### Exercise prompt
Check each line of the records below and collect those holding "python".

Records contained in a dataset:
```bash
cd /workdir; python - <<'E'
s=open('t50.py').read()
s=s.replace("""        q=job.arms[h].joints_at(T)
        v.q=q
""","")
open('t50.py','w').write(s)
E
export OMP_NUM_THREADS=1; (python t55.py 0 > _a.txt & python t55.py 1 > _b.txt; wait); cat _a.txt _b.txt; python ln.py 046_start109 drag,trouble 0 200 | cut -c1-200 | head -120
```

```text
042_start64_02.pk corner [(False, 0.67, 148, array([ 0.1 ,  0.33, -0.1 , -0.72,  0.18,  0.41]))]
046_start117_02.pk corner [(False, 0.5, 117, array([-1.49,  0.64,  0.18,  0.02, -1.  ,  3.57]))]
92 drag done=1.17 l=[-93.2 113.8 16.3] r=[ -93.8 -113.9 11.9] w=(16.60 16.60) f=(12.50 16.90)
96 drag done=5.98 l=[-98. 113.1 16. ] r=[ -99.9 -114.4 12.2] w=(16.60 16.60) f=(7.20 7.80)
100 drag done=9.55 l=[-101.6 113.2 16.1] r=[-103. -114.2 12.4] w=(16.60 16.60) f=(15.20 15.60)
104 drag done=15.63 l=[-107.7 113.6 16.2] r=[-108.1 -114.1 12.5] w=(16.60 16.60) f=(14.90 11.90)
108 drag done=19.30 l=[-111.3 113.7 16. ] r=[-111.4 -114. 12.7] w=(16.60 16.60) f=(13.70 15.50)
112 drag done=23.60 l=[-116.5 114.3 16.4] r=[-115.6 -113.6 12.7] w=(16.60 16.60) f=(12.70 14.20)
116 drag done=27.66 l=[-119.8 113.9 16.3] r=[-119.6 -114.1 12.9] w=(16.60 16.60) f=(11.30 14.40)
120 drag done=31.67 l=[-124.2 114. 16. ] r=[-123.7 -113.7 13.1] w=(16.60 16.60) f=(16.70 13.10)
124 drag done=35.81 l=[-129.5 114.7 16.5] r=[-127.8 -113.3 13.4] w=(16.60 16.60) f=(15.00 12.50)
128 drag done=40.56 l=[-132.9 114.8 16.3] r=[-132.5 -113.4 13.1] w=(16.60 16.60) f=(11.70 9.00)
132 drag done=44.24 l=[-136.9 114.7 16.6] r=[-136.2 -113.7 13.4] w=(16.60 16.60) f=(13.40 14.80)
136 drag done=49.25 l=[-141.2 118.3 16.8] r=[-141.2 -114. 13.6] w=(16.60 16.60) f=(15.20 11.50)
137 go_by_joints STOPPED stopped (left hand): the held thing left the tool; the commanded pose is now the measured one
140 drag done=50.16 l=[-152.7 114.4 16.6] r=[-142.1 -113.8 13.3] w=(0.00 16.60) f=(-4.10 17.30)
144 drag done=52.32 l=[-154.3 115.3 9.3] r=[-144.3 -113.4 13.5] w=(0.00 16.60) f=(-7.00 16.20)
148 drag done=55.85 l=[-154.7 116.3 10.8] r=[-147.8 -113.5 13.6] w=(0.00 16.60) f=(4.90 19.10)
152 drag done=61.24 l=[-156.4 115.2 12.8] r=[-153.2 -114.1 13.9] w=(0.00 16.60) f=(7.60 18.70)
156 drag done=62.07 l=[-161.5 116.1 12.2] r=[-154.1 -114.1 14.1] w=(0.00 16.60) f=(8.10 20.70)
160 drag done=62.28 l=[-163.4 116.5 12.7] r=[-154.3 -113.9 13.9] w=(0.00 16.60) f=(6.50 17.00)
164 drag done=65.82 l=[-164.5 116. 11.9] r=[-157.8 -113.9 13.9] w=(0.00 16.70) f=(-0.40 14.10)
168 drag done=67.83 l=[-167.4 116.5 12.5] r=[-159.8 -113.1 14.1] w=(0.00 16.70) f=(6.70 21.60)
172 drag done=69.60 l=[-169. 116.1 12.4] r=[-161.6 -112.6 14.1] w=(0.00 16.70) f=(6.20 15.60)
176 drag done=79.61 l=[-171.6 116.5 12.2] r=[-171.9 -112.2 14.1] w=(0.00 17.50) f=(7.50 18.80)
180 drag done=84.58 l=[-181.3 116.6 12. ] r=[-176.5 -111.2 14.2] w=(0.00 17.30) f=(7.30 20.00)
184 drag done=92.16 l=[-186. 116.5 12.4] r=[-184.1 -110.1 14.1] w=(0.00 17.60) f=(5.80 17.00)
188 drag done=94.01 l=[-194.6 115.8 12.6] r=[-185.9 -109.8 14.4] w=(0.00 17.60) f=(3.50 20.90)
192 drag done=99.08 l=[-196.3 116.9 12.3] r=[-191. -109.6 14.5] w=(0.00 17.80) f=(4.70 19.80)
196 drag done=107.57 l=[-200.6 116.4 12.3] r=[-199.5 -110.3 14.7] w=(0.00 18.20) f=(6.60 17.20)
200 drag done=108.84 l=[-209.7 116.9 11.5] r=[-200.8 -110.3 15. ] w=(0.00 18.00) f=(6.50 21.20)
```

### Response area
cd /workdir; python - <<'E'
export OMP_NUM_THREADS=1; (python t55.py 0 > _a.txt & python t55.py 1 > _b.txt; wait); cat _a.txt _b.txt; python ln.py 046_start109 drag,trouble 0 200 | cut -c1-200 | head -120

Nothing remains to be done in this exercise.